0.2% of a lubricant;

wherein the polyamide resin is PA6 with the viscosity of 2.4-2.7 and the melting point of 220-225 ℃;

the coating inorganic filler is talcum powder, and the particle size of the talcum powder is 10nm-100 nm;

the toughening agent is POE-g-MAH, the silane coupling agent is KH550, the antioxidant is 1098, and the lubricant is calcium stearate;

the preparation method comprises the following steps:

feeding: adding half of the needed toughening agent in the weight ratio into a high-speed mixer, adding the silane coupling agent according to the weight ratio of the spraying process, mixing for 4-5 minutes by using the high-speed mixer, then adding half of the dried coated inorganic filler in the weight ratio, adding the rest of the toughening agent and the rest of the dried coated inorganic filler, and stirring for 10-15 minutes by using the high-speed mixer; preparing inorganic filler coated by the toughening agent; the dried coated inorganic filler is obtained by drying the coated inorganic filler in drying equipment at the temperature of 60-80 ℃ for 30-60 minutes;

adding the inorganic filler coated by the obtained toughening agent, the antioxidant, the lubricant and the polyamide resin into a high-speed stirrer together for fully and uniformly mixing;

and (3) feeding the obtained product into a double-screw extruder through a metering feeding device, wherein the temperature of each zone is 210-240 ℃, the materials are fully fused under the shearing, mixing and conveying of a screw, and finally, the obtained product is extruded, pulled and cooled to obtain a particle finished product.
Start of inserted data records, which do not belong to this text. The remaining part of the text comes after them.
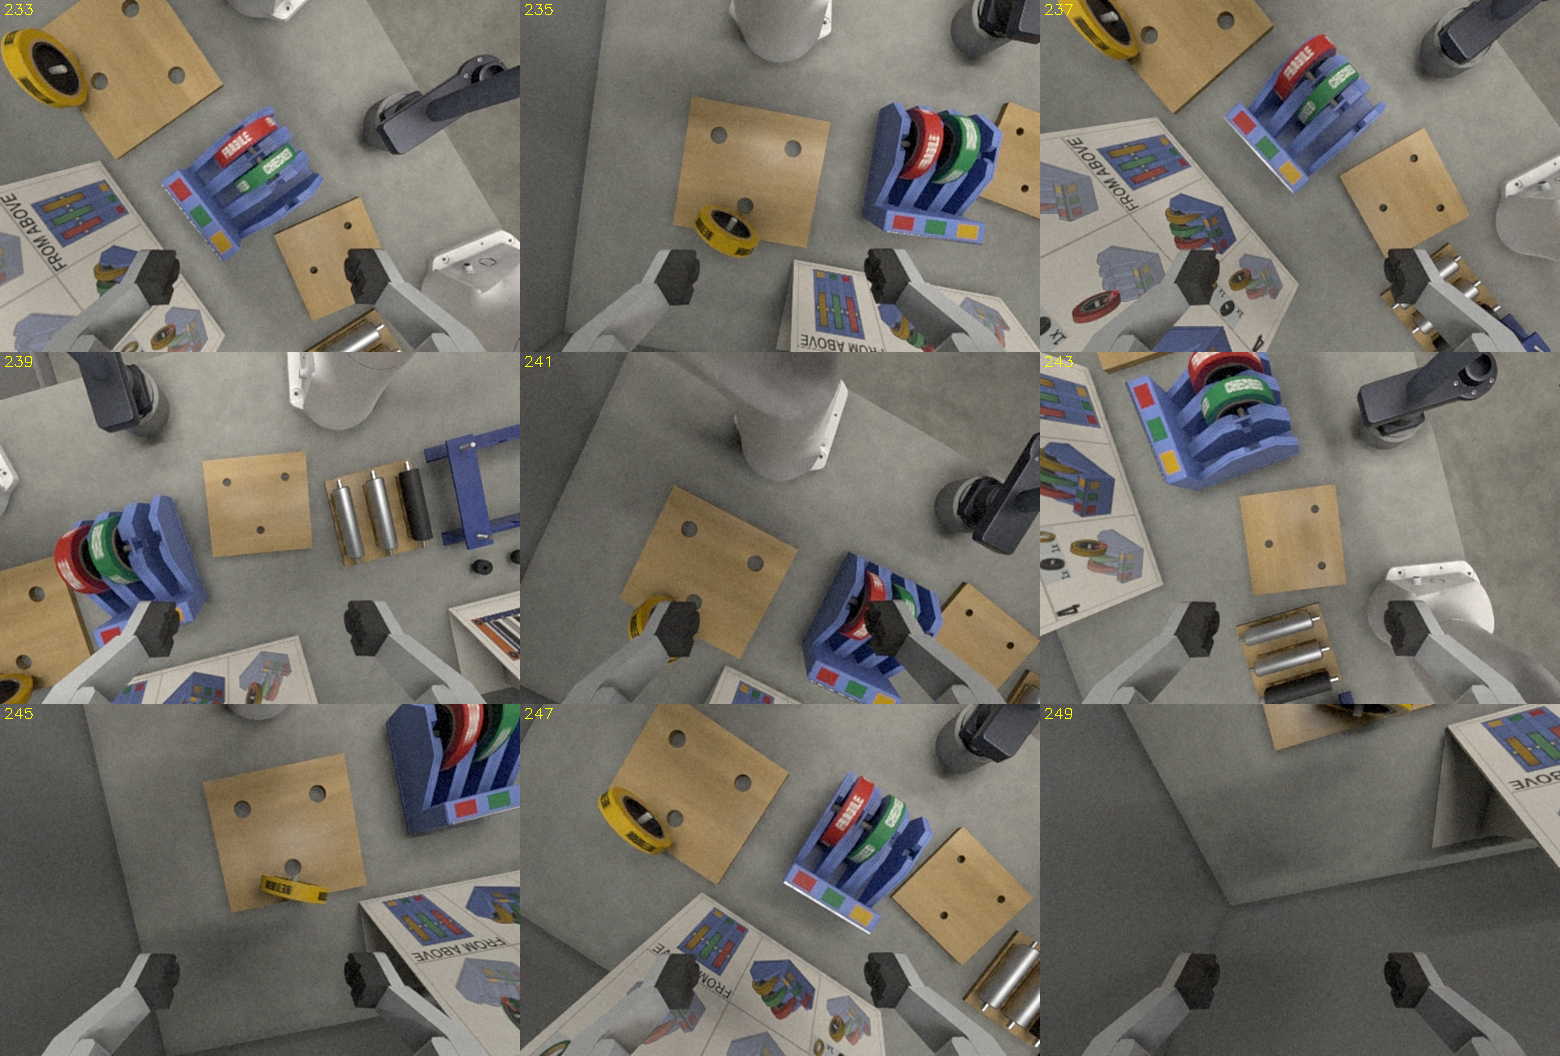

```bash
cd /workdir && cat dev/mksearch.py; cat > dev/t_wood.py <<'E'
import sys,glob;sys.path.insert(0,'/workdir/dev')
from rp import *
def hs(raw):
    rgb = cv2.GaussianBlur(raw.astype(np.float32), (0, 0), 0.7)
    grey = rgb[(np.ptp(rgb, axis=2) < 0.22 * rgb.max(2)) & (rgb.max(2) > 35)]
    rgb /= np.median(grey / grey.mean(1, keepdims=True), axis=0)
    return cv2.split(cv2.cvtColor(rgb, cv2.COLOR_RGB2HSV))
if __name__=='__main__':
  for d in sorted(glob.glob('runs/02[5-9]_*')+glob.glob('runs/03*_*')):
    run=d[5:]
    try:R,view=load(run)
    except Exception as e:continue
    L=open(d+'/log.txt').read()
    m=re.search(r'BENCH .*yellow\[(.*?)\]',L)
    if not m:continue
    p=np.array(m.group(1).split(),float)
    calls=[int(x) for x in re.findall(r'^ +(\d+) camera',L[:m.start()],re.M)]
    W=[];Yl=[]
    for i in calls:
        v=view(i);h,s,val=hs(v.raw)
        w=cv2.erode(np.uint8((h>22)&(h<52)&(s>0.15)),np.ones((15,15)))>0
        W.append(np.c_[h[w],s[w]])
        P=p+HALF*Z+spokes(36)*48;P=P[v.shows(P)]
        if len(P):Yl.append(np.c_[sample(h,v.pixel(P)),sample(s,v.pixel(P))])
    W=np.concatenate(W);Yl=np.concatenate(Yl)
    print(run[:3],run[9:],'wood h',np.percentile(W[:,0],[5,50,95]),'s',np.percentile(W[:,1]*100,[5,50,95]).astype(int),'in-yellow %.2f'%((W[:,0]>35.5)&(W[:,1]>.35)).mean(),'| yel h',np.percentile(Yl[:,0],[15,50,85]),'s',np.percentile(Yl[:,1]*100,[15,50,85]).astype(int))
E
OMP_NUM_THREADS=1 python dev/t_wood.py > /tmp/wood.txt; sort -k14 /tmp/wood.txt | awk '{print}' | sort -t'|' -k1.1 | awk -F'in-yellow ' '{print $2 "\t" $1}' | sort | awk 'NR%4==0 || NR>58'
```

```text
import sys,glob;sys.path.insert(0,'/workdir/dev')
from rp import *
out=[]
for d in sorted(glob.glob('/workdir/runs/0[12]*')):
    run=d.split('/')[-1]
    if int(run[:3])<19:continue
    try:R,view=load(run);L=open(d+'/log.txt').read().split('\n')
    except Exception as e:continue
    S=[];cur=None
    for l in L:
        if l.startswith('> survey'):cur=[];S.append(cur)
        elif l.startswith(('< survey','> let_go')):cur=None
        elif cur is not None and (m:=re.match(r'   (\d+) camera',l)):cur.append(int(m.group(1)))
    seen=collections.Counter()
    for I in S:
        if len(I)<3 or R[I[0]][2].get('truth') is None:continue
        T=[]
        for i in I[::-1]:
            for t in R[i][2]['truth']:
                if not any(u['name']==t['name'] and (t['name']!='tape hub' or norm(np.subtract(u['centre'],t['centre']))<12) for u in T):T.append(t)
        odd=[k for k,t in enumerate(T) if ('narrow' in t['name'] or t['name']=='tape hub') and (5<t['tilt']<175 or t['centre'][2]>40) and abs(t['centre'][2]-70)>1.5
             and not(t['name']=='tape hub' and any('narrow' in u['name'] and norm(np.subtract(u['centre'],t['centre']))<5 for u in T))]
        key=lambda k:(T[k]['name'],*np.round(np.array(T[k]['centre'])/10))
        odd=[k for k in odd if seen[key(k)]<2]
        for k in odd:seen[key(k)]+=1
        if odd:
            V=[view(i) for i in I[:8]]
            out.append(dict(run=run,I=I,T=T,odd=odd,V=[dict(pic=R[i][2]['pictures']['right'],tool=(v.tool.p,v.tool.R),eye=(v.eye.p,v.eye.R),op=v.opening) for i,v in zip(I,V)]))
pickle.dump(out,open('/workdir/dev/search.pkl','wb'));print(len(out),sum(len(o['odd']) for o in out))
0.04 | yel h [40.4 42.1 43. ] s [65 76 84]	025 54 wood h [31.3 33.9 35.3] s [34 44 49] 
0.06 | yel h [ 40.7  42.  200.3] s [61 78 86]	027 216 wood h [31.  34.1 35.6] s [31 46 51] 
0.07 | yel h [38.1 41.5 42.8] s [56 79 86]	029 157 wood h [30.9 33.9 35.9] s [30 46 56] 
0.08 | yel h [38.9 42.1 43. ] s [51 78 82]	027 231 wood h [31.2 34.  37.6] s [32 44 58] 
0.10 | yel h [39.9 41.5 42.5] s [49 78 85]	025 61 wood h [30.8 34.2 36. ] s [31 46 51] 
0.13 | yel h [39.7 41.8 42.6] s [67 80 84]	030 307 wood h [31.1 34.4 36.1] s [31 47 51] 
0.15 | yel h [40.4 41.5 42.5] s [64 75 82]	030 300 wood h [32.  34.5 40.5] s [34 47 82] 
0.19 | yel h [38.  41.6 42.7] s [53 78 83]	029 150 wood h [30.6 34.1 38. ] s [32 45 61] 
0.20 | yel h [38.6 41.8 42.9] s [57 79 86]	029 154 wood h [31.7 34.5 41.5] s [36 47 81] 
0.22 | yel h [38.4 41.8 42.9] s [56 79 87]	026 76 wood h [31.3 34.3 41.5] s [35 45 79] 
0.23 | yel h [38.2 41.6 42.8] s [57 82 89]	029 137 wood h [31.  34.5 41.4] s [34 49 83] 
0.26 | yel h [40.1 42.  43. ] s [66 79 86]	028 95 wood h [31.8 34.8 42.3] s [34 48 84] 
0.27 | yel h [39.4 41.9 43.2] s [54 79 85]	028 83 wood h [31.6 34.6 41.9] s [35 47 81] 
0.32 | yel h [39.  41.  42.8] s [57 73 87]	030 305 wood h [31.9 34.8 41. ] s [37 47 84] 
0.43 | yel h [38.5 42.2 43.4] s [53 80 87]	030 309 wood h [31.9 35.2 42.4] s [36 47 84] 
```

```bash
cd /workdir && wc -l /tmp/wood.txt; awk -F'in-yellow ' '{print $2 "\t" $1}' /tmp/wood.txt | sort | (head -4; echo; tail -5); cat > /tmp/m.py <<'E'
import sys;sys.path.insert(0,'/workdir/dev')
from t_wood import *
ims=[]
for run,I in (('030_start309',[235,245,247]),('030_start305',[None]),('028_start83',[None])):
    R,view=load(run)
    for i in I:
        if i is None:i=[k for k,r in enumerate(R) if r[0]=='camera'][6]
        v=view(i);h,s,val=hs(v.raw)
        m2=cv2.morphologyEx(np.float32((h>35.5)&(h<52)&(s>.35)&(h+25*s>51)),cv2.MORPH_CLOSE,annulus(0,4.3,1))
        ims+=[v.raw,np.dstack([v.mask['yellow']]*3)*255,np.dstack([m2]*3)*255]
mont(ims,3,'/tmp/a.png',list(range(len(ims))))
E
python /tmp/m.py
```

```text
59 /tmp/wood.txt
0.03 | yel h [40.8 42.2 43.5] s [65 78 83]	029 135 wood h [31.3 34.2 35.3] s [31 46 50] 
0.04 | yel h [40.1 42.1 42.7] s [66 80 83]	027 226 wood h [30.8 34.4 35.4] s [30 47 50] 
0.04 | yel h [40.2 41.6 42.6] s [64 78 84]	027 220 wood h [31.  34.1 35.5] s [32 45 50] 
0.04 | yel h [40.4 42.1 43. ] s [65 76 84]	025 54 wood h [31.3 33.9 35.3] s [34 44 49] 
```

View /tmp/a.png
2. A process for producing the high friction coefficient polyamide material according to claim 1,

feeding: adding half of the needed toughening agent in the weight ratio into a high-speed mixer, adding the silane coupling agent according to the weight ratio of the spraying process, mixing for 4-5 minutes by using the high-speed mixer, then adding half of the dried coated inorganic filler in the weight ratio, adding the rest of the toughening agent and the rest of the dried coated inorganic filler, and stirring for 10-15 minutes by using the high-speed mixer; preparing inorganic filler coated by the toughening agent; the dried coated inorganic filler is obtained by drying the coated inorganic filler in drying equipment at the temperature of 60-80 ℃ for 30-60 minutes;

adding the inorganic filler coated by the obtained toughening agent, the antioxidant, the lubricant and the polyamide resin into a high-speed stirrer together for fully and uniformly mixing;

and (3) feeding the obtained product into a double-screw extruder through a metering feeding device, wherein the temperature of each zone is 210-240 ℃, the materials are fully fused under the shearing, mixing and conveying of a screw, and finally, the obtained product is extruded, pulled and cooled to obtain a particle finished product.

3. Use of the high coefficient of friction polyamide material according to claim 1 in the rail transit industry.